In this chapter, we discuss strategies to organize data such as bucketing and partitioning data for storage, compression schemes, splittable and non-splittable files, and Parquet files.
Both engineers and data scientists will find parts of this chapter useful, as they evaluate what storage format is best suited for downstream consumption for future Spark jobs using the saved data.
Motivation for Data Sources
Spark’s ability to interact with many data sources—internal and external—extends its functionality to the larger Hadoop ecosystem. Built upon the low-level InputFormat and OutputFormat interfaces used by Hadoop MapReduce, Spark’s high-level Data Source V2 APIs1 can connect to these data sources. For example, Spark can access storage systems such as S3, Azure Blob, HDFS, NoSQL, etc., giving Spark and its developers immense flexibility to access myriad data sources for data analytics.
Spark supports three sets of data sources:
-
File formats and filesystems
-
Structured data sources
-
Databases and NoSQL (key/value stores)
We covered some structured data sources in chapter 4 and common databases and key/value data sources in Chapter 5. However, for brevity, we did not cover text files, and how to segment some files such as Parquet for efficient layout and faster access.
File Formats: Revisited
Spark makes it simple to load and save data in a different number of file formats. So let’s examine these file formats.
Text Files
Text files are simple to load and save with Spark—simple because each line in the text file becomes a record in a DataFrame or Dataset of type String, even though a text line may contain other data types, for example, integer, float, etc; and simple because Spark is relieved from inferring a schema or you from providing one. However, the different data types within each line if present will be read as part of a single string record.

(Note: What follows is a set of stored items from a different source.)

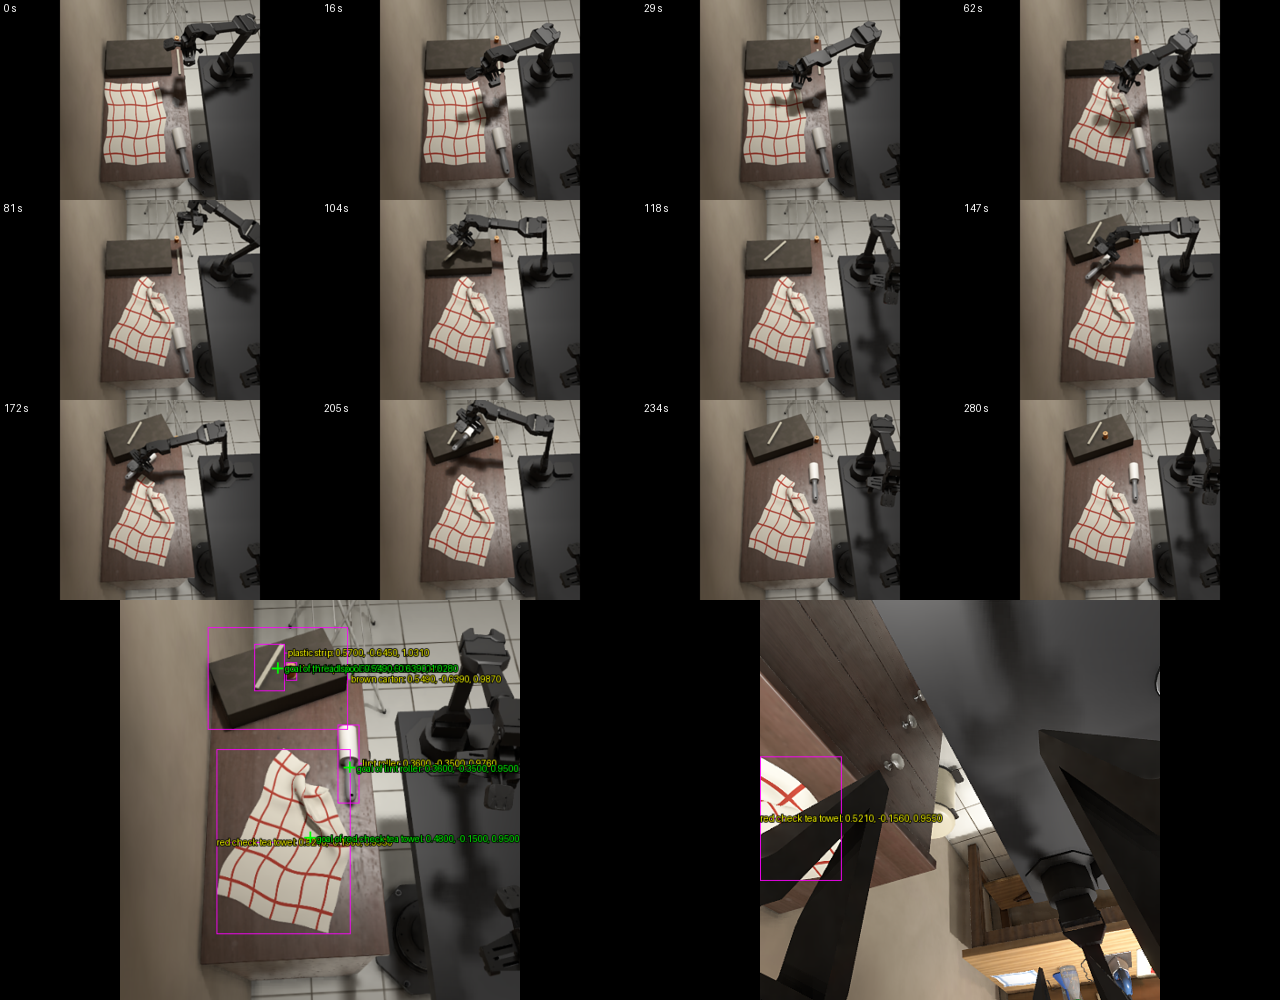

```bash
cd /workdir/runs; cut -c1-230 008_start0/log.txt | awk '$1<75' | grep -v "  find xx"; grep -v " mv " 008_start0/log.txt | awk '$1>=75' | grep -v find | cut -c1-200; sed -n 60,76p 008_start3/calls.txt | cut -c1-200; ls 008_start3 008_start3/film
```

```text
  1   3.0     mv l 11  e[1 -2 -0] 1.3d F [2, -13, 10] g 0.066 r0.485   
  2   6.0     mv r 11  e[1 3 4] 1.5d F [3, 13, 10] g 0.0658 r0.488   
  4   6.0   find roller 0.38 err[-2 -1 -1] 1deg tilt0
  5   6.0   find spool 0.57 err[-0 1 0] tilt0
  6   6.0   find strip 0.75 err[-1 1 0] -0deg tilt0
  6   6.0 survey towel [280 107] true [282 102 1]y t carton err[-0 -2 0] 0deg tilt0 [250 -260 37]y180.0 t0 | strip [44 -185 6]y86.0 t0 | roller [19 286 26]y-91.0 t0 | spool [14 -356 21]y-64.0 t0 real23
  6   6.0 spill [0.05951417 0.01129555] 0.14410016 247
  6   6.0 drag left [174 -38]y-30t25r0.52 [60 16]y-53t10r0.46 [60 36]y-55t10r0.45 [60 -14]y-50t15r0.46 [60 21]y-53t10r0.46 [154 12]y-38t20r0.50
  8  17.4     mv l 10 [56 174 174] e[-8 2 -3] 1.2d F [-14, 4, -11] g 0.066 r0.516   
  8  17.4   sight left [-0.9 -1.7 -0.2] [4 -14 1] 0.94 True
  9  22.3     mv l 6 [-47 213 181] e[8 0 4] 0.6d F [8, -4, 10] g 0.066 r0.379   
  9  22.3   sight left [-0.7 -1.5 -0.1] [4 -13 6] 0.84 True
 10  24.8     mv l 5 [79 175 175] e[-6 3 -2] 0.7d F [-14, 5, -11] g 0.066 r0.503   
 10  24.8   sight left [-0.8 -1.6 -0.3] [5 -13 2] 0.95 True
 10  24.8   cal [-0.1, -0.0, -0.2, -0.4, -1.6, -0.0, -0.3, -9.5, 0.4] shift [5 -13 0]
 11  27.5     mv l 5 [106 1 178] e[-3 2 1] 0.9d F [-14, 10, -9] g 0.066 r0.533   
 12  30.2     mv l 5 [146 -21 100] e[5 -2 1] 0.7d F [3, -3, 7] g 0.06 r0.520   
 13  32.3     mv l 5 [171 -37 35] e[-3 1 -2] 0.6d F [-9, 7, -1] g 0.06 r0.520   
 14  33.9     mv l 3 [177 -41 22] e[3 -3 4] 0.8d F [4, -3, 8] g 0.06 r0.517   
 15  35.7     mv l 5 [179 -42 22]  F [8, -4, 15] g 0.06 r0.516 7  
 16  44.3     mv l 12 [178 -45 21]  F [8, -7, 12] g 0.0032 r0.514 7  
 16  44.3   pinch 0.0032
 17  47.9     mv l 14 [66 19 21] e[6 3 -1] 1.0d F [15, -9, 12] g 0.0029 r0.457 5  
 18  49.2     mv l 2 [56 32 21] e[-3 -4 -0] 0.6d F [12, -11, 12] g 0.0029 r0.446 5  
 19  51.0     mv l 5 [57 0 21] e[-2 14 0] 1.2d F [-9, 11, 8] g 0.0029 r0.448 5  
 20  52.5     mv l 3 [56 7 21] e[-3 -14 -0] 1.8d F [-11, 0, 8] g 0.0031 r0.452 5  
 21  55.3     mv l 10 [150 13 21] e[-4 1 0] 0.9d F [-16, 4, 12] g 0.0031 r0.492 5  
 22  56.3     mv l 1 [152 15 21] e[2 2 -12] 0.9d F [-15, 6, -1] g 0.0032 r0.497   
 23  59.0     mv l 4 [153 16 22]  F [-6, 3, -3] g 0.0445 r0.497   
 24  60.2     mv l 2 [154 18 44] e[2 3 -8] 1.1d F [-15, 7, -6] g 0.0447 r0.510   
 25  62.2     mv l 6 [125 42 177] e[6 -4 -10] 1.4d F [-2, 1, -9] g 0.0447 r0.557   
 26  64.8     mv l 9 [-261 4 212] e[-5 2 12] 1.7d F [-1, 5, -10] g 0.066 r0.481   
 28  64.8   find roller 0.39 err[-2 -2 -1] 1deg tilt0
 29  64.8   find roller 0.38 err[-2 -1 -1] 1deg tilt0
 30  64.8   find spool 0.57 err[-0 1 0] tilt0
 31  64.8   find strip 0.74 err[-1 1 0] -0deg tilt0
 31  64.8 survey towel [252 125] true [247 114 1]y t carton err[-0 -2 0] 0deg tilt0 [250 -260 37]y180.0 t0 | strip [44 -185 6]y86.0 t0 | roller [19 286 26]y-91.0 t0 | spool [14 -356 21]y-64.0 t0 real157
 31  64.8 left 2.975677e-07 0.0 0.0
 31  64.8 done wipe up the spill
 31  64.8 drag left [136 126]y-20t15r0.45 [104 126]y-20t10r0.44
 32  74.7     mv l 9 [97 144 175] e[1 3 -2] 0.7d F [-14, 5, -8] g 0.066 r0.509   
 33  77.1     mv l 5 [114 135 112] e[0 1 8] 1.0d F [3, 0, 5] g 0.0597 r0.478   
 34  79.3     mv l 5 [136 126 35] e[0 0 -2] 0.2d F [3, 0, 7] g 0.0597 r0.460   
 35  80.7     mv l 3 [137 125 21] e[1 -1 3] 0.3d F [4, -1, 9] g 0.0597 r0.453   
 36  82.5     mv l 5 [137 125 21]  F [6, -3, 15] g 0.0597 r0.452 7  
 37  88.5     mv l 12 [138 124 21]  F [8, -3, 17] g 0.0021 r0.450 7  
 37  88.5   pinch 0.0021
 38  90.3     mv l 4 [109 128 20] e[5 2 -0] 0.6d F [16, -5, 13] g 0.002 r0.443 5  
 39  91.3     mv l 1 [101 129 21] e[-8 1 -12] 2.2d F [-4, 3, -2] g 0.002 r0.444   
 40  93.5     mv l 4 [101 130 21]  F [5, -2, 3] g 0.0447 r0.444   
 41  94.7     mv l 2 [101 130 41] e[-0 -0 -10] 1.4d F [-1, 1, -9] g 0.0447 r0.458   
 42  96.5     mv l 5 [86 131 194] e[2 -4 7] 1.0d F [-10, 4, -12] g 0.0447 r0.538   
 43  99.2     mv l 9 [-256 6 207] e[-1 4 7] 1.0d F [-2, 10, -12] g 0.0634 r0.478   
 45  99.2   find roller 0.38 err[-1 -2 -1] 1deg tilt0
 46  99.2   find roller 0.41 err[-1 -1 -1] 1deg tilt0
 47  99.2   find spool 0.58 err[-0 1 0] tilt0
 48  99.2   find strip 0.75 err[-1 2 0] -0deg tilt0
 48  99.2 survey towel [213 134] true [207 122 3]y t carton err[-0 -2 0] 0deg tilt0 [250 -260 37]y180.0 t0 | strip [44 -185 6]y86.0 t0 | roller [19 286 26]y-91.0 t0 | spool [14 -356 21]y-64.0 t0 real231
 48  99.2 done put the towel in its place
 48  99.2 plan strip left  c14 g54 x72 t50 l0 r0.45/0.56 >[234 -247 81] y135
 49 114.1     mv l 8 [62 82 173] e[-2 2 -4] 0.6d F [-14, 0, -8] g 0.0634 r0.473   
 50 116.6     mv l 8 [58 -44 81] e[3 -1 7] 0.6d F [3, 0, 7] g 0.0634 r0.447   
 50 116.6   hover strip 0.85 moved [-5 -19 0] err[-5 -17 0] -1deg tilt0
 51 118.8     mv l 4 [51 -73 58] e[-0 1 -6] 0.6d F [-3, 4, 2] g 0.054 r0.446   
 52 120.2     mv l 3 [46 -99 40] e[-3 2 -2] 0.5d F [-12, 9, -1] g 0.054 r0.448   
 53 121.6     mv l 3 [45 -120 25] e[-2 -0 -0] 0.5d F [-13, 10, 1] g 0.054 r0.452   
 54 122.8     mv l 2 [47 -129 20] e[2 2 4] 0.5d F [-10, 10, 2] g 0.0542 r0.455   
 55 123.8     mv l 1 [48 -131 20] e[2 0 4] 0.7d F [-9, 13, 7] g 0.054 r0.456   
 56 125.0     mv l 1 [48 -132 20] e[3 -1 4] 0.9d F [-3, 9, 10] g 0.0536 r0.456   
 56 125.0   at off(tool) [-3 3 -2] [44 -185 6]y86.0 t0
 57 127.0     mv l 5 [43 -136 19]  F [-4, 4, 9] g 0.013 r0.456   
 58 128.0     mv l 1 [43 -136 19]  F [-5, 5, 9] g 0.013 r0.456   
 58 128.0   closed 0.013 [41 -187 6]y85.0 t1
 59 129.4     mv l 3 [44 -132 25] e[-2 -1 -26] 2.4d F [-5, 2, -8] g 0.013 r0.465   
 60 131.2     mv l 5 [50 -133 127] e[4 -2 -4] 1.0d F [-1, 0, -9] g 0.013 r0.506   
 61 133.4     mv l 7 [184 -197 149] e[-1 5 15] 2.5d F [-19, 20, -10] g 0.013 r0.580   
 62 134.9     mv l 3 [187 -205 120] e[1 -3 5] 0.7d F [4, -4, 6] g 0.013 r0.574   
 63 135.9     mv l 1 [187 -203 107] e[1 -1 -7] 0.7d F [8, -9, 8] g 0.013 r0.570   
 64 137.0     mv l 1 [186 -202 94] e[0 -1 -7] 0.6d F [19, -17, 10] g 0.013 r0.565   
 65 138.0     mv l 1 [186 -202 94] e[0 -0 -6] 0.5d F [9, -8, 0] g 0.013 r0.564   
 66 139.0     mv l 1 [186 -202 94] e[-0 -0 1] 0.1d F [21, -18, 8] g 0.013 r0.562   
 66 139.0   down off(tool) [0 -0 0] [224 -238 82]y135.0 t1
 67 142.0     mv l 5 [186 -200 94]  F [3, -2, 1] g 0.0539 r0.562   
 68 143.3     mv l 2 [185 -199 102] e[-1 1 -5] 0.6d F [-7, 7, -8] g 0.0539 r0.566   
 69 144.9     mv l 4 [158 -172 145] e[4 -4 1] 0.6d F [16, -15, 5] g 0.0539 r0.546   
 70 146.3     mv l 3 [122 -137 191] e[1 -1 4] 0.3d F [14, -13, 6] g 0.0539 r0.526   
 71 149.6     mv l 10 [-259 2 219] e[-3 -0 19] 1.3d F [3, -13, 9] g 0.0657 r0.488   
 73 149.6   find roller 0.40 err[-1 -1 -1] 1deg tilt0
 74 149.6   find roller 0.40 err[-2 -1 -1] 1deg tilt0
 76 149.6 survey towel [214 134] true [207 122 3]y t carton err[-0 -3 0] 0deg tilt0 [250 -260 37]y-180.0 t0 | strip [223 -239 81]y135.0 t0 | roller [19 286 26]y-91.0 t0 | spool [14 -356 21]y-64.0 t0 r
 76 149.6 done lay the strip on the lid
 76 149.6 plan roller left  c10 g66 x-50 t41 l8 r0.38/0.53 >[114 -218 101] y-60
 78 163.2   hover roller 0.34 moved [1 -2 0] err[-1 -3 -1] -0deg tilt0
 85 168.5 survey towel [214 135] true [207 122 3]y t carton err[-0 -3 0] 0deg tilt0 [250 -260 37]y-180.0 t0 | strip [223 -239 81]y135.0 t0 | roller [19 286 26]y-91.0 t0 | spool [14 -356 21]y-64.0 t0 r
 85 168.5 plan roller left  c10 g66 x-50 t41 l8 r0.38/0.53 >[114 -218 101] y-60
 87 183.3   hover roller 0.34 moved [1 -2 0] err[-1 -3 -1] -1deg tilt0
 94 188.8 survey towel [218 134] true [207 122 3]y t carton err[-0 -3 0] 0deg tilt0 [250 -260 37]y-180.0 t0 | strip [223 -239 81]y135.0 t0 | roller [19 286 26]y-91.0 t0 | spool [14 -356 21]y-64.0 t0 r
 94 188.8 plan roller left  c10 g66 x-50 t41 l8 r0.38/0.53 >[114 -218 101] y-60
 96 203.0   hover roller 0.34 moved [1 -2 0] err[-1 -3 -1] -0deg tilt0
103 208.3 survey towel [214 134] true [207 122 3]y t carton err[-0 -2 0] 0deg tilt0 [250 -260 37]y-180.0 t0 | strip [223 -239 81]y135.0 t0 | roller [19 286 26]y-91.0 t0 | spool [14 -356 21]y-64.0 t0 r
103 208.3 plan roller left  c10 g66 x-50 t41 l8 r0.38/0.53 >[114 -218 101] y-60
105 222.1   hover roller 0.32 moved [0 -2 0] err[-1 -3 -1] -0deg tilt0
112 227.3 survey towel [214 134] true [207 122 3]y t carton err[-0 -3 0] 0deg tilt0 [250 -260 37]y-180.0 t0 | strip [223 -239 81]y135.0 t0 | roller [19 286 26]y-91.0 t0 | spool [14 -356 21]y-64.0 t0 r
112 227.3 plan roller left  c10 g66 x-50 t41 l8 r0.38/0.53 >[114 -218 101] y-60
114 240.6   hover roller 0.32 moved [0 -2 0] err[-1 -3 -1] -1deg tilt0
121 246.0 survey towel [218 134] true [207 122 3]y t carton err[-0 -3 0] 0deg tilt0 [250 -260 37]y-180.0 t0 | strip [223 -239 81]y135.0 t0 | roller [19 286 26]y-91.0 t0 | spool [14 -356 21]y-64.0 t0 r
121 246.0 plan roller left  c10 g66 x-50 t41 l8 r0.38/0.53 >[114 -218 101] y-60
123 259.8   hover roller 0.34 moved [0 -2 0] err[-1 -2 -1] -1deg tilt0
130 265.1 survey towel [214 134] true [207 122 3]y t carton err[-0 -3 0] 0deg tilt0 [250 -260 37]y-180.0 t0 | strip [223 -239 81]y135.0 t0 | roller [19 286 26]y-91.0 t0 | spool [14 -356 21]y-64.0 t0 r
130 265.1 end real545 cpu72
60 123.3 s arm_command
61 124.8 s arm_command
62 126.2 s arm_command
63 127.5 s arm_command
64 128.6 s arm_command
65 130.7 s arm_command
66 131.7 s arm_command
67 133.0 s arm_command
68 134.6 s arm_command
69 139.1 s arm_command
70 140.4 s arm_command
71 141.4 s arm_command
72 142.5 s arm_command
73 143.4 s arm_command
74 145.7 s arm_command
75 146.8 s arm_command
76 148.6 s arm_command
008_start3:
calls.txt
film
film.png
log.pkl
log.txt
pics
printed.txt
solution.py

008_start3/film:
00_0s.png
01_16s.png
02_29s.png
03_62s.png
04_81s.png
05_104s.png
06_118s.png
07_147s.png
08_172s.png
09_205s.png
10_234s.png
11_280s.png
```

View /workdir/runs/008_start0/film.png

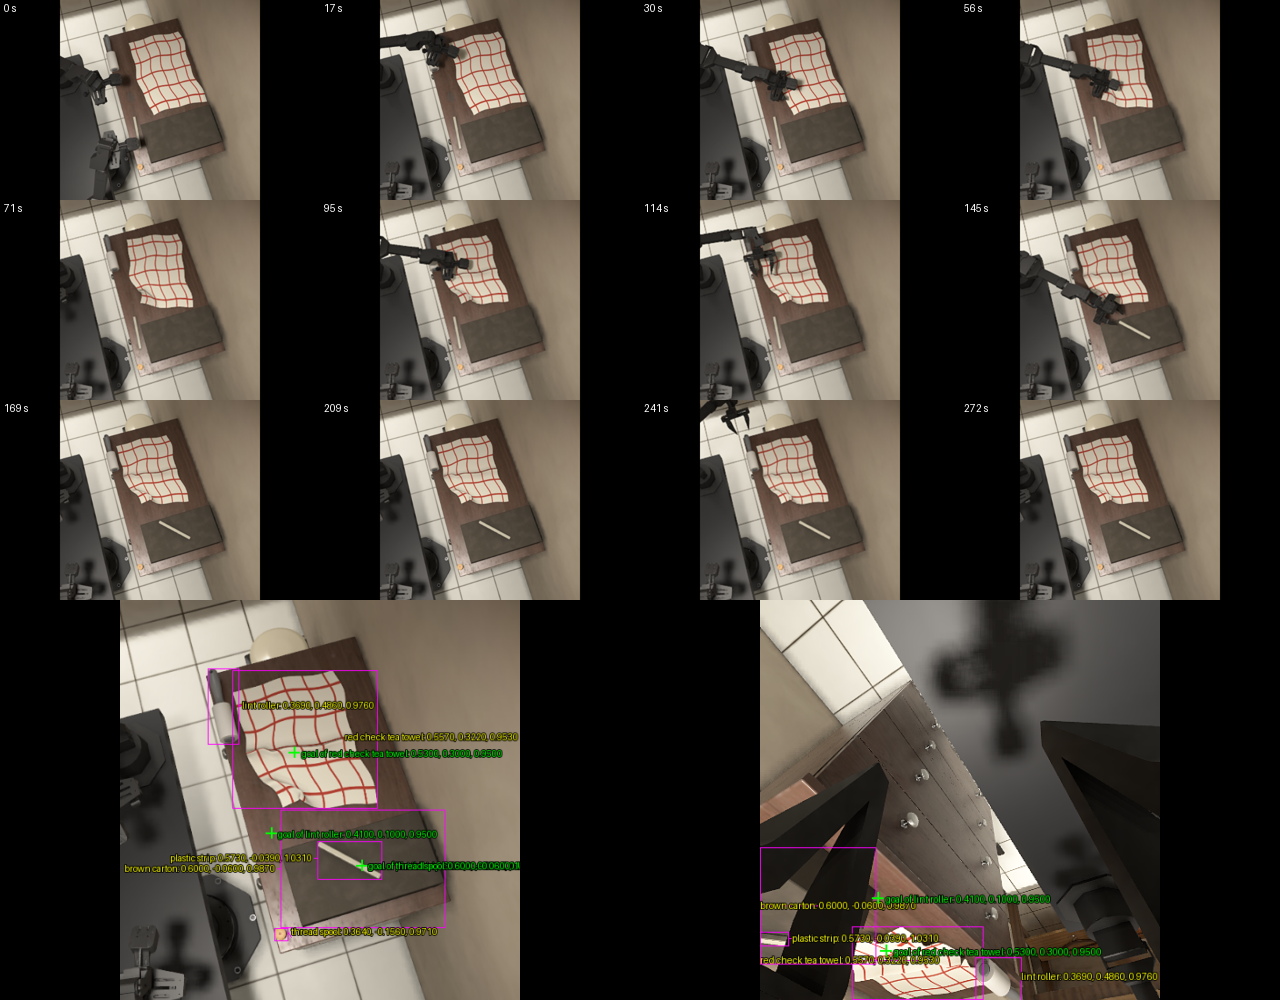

Server logs are good examples of text files, with different data types separated by a delimiter, normally a tab or space, and so are plain text files such as README.txt.
Reading Text Files
Reading is simple. Use an instance of a SparkSession and DataFrameReader to read a text file into a DataFrame in Python or Dataset in Scala.
In Python:
lines_df = spark.read.text("/databricks-datasets/SPARK_README.md")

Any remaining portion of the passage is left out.